Kids, Carnival, and Color
The littlest visitors get their own Venetian journey on February 10 with Toddlers – Venetian Carnival. Expect carefree fun: carousel rides, dancing, role-play, and, finally, crafting a must-have carnival mask. On February 11, 18, and 25, Color It Anew! – Museum Workshop for Kids asks: How did people live long ago? What do pictures tell us about the past? Through paintings, genre scenes, portraits, and old photos, kids peek into everyday life—what people used, how they dressed, what they played, what they dreamed. Inspired by the art, they draw, paint, make comics, and spin their own stories. On February 24, Preschoolers in the Gallery – How Colorful! mixes gallery games with studio making to discover what paintings and sculptures reveal and how artists worked.
The Nude, Reconsidered
The beauty and ideals of the human body are front and center throughout the month. Mama, Look! – The Beauty of the Body runs February 12 and 26, with guided tours of the renewed exhibition Nude Sculptures from the Turn of the Century.
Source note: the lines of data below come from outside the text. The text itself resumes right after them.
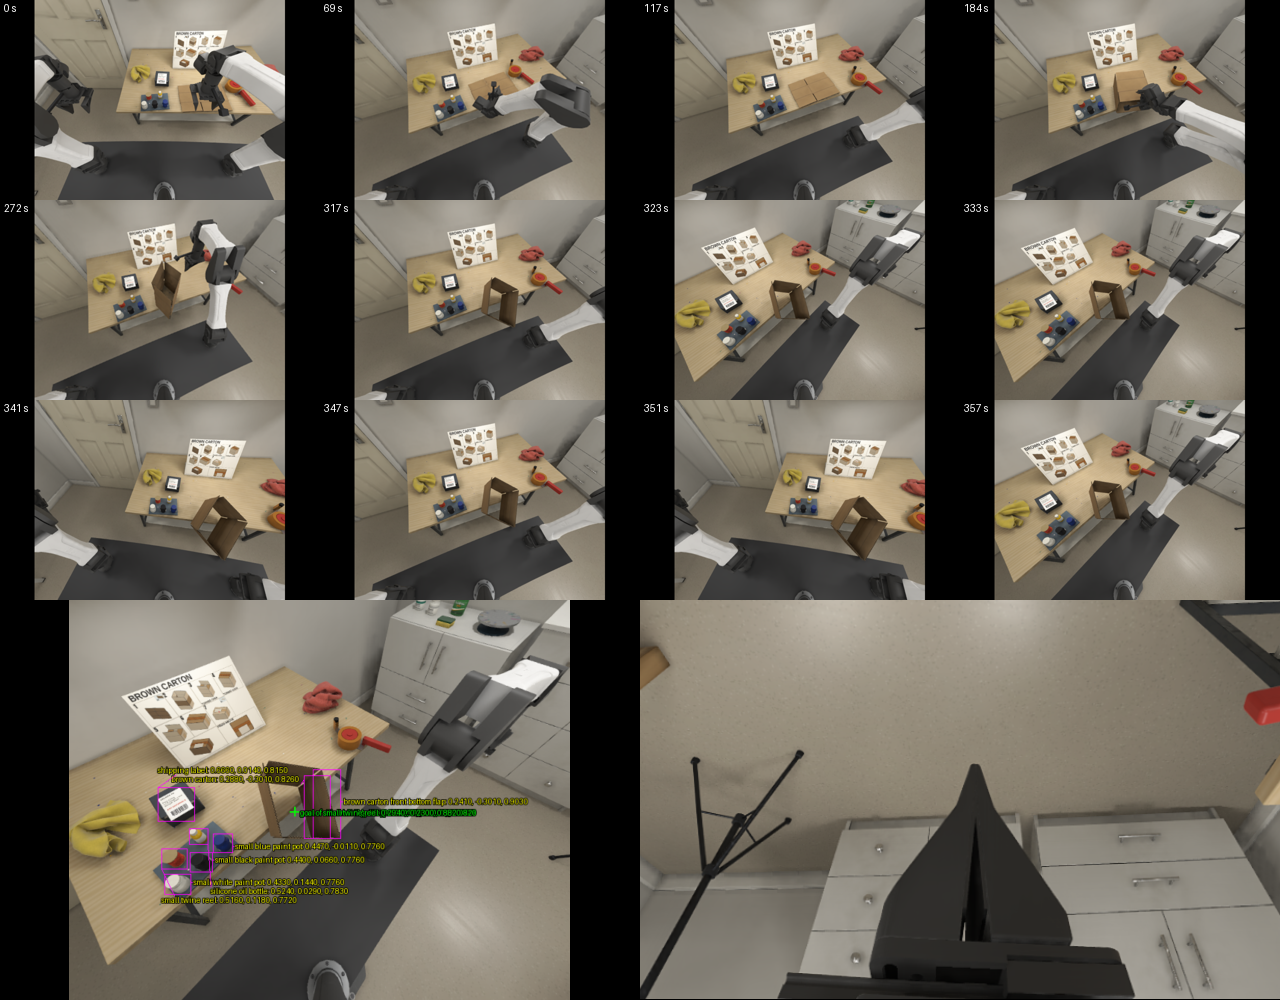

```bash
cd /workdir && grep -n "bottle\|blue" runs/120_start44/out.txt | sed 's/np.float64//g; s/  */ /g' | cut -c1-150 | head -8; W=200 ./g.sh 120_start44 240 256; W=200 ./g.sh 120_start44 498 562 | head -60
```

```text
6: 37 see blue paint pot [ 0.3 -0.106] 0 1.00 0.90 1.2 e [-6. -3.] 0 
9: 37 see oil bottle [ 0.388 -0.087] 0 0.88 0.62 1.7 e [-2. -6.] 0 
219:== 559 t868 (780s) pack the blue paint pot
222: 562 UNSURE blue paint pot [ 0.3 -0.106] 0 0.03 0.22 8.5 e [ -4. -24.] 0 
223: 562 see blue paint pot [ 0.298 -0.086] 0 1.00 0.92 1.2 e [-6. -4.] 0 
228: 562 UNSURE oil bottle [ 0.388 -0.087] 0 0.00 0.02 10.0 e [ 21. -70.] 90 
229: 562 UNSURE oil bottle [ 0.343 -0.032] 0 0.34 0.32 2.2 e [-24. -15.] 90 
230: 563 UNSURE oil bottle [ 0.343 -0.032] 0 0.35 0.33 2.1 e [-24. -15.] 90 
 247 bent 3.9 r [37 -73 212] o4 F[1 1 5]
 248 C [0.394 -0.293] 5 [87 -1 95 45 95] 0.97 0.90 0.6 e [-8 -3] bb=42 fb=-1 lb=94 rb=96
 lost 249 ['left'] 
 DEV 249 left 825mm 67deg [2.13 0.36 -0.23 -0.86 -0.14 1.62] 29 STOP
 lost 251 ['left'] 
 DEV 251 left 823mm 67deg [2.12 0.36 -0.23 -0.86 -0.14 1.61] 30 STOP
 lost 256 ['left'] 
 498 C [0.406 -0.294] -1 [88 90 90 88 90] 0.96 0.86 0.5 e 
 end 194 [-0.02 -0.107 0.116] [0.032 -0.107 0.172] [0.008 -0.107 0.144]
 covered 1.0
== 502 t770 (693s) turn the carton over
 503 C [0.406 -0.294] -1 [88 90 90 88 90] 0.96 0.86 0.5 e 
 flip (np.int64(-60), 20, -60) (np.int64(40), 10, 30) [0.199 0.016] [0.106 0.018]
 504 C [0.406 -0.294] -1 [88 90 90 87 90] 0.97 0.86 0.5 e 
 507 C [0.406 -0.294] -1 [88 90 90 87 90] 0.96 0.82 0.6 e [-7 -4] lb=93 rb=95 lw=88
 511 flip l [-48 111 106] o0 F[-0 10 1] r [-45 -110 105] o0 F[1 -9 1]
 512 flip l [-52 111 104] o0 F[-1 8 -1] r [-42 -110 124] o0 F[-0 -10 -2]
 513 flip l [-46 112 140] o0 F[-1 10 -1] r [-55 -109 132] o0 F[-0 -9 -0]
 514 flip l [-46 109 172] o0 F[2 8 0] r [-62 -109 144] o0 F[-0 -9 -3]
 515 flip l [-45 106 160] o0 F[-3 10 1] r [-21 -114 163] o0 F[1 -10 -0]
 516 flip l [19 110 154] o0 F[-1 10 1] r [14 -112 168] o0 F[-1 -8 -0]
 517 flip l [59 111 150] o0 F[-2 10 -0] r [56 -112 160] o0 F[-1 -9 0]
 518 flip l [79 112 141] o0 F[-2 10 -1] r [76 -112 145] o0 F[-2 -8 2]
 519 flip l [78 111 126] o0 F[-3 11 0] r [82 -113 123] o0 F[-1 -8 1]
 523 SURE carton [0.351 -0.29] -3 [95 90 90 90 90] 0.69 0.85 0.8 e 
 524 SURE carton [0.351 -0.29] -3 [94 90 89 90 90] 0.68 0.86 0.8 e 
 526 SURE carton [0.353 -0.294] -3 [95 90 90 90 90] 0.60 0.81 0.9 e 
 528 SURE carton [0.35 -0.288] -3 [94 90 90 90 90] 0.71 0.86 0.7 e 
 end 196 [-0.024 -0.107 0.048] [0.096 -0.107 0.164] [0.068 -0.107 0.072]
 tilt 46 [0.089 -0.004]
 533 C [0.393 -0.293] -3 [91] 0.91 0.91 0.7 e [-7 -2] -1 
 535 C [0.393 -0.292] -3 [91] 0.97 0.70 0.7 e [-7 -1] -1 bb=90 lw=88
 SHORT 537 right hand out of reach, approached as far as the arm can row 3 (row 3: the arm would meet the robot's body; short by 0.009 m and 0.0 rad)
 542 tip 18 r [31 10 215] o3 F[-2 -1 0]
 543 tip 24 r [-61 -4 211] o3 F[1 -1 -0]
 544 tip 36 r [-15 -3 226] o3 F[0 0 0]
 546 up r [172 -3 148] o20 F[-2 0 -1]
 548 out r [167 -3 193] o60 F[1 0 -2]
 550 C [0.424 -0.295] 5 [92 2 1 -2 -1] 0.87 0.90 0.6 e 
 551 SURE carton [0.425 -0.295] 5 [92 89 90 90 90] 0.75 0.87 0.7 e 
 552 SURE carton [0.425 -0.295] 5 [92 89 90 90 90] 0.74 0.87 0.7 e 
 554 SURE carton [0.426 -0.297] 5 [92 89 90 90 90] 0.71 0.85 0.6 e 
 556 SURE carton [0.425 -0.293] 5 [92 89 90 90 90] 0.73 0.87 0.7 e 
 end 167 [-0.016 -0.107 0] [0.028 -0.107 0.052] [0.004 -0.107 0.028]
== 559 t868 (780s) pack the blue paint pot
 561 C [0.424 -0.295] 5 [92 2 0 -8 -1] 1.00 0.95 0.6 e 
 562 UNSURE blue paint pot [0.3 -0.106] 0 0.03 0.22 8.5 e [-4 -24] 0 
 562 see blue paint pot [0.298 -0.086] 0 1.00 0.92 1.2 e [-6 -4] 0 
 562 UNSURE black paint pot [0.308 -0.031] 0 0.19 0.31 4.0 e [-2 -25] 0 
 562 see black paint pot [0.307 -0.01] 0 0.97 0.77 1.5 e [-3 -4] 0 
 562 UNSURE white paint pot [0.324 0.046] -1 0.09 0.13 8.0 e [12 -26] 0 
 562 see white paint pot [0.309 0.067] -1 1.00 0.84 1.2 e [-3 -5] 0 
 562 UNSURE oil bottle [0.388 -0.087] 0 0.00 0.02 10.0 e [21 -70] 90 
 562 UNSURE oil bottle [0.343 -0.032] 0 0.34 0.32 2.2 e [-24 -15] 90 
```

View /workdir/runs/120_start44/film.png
The English-language Look at That, Mom! – The Beauty of the Human Body on February 19 offers the same deep dive. On February 22, a guided visit to Nude Sculptures from the Turn of the Century returns to track how depictions of the nude shift with changing ideals.
Valentine’s Day, Music, and Myth
February 14 blooms with love and drama. The Most Beautiful Hungarian Paintings of Love chases artists and muses through passionate, blissful, stormy, and tragic stories via works by Pál Szinyei Merse, János Vaszary, and Róbert Berény. Love Is in the Air leads visitors to muses, lovers, and artists’ wives, presenting the greatest and most tragic love tales from the painting and sculpture collections. The day also brings a musical guided tour in Tihanyi’s exhibition with Ádám Bősze and Gábor Bellák, framing Budapest, Berlin, Paris, and the pulsing first decades of the 20th century with sound. Art historian Gergely Barki caps the Tihanyi focus with an encore lecture: Two or None: Doublings and Gaps in Lajos Tihanyi’s Oeuvre.
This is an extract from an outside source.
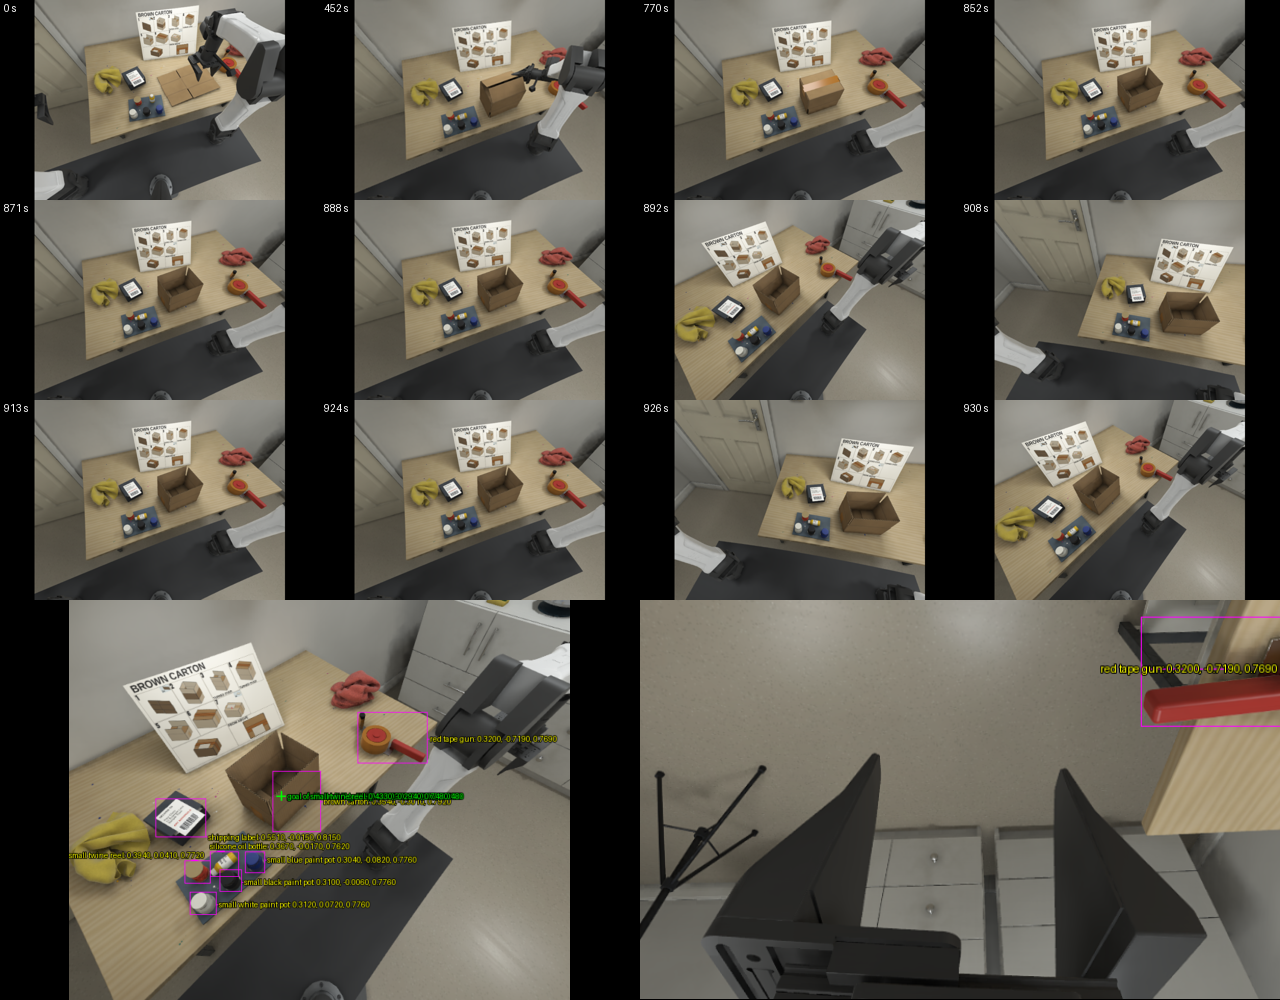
Carnival Transformations and Living Statues
On February 21, Adventure in the Gallery – Carnival Transformation offers age-tailored guided tours: 10:30–11:15 for ages 6–9, 11:30–12:15 for ages 10–13. On February 25, Intellectual Fitness – Statue Brought to Life asks whether a sculpture can come alive—and whether one can fall in love with a perfectly crafted artwork. The session blends nudes, love, and mythology, roaming the permanent collection and the renewed turn-of-the-century nude sculpture show before a hands-on workshop closes the day.